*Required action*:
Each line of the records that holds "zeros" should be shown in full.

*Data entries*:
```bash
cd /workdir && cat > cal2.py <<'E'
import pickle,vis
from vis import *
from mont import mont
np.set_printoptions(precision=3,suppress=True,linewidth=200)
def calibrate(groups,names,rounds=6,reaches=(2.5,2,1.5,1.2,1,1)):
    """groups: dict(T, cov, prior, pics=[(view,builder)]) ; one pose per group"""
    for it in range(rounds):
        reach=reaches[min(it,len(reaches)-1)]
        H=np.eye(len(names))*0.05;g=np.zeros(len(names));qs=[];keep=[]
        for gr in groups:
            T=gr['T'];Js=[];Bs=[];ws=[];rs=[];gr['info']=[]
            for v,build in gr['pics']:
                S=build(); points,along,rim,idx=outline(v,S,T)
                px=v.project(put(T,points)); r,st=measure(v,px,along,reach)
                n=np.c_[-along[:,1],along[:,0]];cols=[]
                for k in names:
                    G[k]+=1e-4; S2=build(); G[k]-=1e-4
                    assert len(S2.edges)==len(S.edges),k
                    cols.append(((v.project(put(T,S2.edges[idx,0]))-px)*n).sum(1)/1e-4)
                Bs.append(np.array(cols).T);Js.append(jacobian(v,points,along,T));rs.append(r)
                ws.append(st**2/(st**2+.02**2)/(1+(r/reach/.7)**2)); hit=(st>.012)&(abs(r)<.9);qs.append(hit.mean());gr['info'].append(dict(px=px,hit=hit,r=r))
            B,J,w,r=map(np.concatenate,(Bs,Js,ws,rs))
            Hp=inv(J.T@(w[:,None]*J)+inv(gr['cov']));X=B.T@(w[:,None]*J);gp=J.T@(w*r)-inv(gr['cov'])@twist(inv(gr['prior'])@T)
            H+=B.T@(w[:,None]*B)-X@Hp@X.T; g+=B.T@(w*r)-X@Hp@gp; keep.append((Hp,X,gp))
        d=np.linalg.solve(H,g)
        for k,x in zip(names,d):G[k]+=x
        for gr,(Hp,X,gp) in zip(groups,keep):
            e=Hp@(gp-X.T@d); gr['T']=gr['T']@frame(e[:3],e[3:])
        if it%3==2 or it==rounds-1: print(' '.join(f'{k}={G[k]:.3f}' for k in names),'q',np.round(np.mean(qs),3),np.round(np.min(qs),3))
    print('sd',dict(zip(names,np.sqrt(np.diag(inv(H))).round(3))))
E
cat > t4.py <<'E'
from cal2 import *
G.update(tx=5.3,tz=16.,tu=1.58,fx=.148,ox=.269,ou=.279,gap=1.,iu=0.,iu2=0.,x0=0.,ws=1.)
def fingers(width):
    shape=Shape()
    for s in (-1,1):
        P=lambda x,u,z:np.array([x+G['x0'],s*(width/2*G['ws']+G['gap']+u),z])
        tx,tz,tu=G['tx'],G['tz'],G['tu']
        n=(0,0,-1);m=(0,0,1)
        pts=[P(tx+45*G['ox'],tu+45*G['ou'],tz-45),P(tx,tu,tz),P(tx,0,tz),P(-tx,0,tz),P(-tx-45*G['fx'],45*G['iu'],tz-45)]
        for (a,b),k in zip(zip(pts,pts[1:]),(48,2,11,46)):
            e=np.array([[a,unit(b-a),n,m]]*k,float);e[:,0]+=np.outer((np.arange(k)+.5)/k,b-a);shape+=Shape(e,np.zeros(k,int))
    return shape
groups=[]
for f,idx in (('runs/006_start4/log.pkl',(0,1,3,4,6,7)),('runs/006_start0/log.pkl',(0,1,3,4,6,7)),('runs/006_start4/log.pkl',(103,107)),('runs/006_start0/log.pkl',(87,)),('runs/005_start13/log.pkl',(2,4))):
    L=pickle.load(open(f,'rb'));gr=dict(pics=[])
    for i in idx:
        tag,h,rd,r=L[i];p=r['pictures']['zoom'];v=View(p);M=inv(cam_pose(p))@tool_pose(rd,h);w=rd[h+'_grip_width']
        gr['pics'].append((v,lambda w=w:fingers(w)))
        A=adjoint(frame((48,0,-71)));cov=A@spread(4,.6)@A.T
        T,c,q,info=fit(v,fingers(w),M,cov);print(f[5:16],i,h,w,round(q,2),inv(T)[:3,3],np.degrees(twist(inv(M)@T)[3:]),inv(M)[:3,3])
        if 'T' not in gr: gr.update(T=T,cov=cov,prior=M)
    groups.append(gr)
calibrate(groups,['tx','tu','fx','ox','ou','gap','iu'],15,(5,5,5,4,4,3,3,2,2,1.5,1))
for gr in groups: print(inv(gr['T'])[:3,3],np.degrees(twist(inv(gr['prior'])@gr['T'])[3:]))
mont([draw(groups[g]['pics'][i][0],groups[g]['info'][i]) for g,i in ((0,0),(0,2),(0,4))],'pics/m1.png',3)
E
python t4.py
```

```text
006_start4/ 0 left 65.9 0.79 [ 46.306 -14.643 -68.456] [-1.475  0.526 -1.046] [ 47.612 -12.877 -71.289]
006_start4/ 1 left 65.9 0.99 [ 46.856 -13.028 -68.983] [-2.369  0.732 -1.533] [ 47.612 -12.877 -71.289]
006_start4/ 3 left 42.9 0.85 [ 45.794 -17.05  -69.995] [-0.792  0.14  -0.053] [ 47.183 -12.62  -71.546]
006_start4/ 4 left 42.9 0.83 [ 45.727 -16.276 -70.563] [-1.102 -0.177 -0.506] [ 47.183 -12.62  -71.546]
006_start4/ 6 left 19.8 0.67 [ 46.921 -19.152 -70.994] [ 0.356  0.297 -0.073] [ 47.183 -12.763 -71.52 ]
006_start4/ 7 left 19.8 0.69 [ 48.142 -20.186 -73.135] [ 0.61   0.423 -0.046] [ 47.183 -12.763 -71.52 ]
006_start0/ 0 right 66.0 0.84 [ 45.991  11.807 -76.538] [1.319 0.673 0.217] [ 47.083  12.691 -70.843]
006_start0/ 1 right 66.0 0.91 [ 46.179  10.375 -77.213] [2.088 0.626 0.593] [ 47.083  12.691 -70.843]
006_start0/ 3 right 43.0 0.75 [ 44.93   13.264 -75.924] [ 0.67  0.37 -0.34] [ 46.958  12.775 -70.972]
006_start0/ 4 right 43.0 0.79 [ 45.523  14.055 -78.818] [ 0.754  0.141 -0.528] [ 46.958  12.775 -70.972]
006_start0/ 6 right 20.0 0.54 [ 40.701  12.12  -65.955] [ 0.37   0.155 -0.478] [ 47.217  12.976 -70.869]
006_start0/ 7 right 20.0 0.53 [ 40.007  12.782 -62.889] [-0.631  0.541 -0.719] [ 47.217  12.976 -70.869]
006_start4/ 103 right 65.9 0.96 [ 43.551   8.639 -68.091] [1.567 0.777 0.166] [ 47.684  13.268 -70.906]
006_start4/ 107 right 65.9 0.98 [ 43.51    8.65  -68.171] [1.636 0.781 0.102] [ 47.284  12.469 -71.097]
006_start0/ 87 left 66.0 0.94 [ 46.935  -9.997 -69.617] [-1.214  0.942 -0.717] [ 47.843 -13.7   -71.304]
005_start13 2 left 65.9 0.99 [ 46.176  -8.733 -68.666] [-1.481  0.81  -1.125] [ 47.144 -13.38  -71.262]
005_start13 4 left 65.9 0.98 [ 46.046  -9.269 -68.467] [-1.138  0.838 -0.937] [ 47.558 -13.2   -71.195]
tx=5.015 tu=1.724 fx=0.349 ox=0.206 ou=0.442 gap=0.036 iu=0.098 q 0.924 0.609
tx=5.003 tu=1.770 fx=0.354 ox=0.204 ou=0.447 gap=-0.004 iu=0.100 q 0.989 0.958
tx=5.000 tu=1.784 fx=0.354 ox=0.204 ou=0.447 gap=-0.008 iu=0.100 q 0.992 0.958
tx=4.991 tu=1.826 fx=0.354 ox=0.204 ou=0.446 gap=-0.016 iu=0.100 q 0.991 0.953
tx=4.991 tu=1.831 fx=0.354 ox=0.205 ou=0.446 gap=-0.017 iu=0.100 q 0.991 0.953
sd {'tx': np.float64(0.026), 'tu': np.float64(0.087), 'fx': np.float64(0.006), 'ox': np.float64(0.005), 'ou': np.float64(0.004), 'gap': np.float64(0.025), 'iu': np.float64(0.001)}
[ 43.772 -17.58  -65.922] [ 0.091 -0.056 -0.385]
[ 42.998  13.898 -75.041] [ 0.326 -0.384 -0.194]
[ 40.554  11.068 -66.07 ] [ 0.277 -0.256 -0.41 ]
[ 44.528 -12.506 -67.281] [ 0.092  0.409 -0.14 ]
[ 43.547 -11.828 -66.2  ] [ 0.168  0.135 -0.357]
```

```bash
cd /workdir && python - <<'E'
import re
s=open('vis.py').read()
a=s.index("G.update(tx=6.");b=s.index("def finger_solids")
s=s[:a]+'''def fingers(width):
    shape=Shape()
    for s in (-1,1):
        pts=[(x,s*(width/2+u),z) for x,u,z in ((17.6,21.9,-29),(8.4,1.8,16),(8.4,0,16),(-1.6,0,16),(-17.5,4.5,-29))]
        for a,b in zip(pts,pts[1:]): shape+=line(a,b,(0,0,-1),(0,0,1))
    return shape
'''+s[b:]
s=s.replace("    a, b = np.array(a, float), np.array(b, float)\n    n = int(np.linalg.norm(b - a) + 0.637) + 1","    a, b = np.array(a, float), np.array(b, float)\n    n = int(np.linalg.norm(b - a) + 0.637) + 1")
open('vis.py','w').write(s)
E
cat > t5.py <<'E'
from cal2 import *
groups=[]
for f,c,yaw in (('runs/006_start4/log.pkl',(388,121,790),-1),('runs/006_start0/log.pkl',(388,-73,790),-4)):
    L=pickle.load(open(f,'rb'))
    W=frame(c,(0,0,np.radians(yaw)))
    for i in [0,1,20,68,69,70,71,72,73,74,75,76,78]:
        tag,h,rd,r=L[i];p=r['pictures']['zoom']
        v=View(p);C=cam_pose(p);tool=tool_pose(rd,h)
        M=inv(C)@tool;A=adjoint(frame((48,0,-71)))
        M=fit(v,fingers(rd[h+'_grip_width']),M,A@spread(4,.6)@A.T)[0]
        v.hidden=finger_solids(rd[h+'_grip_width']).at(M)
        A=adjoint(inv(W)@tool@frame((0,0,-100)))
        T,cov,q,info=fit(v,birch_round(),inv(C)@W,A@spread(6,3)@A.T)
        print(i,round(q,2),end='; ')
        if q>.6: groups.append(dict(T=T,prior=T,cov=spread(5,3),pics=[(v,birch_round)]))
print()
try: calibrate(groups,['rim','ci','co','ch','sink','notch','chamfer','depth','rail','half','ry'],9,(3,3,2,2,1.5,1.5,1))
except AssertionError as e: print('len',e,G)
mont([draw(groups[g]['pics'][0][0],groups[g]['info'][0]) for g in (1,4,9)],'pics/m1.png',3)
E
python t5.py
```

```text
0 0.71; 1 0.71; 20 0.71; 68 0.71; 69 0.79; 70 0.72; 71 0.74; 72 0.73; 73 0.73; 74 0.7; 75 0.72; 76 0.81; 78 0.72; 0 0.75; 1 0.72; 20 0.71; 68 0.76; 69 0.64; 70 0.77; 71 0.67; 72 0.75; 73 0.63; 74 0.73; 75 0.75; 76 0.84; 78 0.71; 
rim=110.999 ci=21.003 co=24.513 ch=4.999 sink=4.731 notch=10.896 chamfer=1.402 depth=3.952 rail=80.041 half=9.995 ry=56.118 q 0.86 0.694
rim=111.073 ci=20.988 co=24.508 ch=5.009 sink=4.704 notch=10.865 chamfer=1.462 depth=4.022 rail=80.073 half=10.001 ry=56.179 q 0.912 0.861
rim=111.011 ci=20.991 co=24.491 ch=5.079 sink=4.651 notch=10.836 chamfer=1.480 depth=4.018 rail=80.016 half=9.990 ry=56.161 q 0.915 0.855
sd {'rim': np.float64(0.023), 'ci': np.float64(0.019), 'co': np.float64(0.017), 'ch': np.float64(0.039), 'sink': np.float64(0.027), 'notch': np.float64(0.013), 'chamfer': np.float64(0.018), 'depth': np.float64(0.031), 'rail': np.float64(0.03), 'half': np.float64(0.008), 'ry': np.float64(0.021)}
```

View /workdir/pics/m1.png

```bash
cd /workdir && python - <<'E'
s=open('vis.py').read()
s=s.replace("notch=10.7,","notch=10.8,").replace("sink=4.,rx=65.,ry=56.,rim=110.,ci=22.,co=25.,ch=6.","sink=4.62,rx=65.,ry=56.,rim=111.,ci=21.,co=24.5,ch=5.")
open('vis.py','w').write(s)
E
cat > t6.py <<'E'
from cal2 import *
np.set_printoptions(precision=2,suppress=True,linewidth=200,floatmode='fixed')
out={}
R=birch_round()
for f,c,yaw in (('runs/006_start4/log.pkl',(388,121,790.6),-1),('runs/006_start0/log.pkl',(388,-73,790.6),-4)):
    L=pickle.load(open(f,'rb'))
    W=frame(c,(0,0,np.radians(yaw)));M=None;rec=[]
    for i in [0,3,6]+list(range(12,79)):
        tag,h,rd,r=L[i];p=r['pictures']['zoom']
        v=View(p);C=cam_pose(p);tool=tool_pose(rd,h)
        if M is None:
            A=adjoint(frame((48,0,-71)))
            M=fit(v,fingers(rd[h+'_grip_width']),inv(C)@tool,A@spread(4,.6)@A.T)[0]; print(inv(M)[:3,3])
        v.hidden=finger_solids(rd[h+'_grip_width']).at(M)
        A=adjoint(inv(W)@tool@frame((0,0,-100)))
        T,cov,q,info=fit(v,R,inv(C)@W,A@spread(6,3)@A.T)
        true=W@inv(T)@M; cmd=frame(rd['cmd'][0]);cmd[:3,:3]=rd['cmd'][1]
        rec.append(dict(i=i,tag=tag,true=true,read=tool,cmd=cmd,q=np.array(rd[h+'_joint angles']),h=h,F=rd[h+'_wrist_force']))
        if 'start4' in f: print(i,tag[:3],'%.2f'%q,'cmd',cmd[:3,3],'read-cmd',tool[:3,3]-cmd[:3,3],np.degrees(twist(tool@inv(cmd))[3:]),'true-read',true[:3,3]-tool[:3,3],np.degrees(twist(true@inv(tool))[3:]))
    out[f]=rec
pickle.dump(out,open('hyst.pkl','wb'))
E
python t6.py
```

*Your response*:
        H=np.eye(len(names))*0.05;g=np.zeros(len(names));qs=[];keep=[]
            e=np.array([[a,unit(b-a),n,m]]*k,float);e[:,0]+=np.outer((np.arange(k)+.5)/k,b-a);shape+=Shape(e,np.zeros(k,int))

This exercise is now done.